A lower oxygenation target for acute hypoxemic respiratory failure does not reduce mortality

April 7, 2021

2 min reading

Source / Discoveries

Schjørring does not report on the relevant financial statements. Please see the study for all relevant financial disclosures by all other authors.

We were unable to process your request. Please try again later. If you still have this problem, contact [email protected]

According to the results of the HOT-ICU study, for 90 days, patients with acute hypoxemic respiratory failure on ICU who received oxygen therapy with a lower oxygen target did not have a lower mortality than the higher target.
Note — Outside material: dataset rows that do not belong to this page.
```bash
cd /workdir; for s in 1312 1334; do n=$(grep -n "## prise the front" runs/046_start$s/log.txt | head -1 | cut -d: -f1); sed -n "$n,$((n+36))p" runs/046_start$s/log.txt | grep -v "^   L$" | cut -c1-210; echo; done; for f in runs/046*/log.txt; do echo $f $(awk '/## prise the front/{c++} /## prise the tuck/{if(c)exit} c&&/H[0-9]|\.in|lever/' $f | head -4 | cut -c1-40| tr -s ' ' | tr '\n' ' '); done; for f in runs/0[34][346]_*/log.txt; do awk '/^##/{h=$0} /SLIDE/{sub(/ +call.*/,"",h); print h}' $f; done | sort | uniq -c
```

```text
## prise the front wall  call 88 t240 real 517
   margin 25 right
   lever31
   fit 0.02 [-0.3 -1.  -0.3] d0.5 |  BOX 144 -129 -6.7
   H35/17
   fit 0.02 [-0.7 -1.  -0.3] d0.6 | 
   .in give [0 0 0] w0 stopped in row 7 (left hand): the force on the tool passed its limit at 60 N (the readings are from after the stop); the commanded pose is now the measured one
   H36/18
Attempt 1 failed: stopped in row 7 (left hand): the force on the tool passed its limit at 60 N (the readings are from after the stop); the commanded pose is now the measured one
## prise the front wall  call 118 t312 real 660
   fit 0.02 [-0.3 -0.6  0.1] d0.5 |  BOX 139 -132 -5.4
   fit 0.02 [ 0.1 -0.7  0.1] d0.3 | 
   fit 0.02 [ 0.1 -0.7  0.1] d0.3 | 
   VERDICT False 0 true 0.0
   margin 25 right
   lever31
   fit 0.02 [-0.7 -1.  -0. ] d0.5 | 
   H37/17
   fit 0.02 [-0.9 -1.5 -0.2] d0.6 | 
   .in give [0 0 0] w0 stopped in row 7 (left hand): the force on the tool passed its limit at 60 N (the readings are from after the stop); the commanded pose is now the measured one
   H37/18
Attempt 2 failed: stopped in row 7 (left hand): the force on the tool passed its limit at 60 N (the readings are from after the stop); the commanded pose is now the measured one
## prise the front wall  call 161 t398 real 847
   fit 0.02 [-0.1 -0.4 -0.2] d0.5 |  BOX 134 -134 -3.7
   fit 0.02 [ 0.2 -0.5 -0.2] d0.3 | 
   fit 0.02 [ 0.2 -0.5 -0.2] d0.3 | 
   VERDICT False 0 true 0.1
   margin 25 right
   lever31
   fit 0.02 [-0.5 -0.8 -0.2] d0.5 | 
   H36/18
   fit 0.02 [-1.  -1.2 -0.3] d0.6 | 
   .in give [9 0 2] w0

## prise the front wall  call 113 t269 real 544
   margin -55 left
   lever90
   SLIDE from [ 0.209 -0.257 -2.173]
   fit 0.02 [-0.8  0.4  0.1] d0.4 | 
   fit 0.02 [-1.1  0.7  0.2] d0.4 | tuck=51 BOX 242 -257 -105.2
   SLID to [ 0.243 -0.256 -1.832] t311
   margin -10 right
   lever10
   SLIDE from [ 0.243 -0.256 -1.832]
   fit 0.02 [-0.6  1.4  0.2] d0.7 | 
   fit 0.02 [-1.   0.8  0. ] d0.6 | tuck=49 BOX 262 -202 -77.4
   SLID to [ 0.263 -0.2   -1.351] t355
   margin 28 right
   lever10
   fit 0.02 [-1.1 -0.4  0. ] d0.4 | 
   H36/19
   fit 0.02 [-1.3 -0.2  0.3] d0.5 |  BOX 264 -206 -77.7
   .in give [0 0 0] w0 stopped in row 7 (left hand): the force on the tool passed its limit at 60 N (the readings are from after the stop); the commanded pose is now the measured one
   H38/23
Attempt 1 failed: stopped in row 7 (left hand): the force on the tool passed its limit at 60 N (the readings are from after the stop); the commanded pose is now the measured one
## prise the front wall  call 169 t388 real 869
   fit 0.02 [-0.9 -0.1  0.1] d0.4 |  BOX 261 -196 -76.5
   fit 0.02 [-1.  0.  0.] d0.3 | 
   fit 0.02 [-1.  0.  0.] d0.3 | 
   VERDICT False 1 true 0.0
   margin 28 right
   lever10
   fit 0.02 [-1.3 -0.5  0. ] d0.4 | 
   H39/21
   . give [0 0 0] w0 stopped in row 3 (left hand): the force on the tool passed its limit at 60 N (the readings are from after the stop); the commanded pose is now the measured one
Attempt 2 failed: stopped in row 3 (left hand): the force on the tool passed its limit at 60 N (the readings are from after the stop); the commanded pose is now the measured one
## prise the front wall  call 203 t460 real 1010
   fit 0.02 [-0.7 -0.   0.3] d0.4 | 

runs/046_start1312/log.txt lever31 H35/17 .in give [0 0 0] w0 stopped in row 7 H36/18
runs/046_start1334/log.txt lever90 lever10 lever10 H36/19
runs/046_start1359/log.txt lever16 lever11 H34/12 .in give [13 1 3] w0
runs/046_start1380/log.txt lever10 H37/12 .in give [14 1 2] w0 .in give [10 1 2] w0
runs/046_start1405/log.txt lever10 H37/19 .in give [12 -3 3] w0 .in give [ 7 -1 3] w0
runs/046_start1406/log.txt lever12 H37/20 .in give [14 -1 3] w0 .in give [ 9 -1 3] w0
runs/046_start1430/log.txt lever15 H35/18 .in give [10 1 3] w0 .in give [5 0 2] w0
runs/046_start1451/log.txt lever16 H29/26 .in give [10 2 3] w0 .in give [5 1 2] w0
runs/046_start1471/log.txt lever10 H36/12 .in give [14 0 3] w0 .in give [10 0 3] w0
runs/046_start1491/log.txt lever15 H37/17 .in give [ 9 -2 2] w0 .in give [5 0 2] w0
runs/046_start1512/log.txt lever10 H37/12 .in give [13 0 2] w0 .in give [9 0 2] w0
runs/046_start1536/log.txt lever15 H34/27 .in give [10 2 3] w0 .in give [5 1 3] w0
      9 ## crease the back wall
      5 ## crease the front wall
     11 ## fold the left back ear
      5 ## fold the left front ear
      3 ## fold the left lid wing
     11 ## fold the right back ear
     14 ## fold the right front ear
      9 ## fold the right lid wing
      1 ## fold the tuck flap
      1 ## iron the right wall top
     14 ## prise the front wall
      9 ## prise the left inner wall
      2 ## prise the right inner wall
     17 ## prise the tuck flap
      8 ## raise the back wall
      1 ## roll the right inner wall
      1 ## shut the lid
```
“Our findings suggest the usefulness of conservative oxygen therapy in patients with acute hypoxemic respiratory failure, compared to LOCO results.2 trial, ” Olav L. SchjørringDr. Med., from Department of Anesthesia and Intensive Care at Aalborg University Hospital at Aalborg University in Denmark, and colleagues wrote in The New England Journal of Medicine. “At the same time, the results of our study do not rule out the possibility of clinically significant harm or benefit from a lower oxygenation strategy in this population or in other types of critically ill patients.”

Source: Adobe Stock.

The HOT-ICU study included 2,928 adults (mean age 70 years; 63.2% of men) who were admitted to the ICU 12 hours or less prior to enrollment and received at least 10 L of oxygen per minute in the open system or had an inspiration oxygen fraction of 0.5 L or more in a closed system. Participants were randomly assigned to oxygen therapy with a target oxygen partial pressure of 60 mm Hg (n = 1,441) or 90 mm Hg (n = 1,447) for 90 days.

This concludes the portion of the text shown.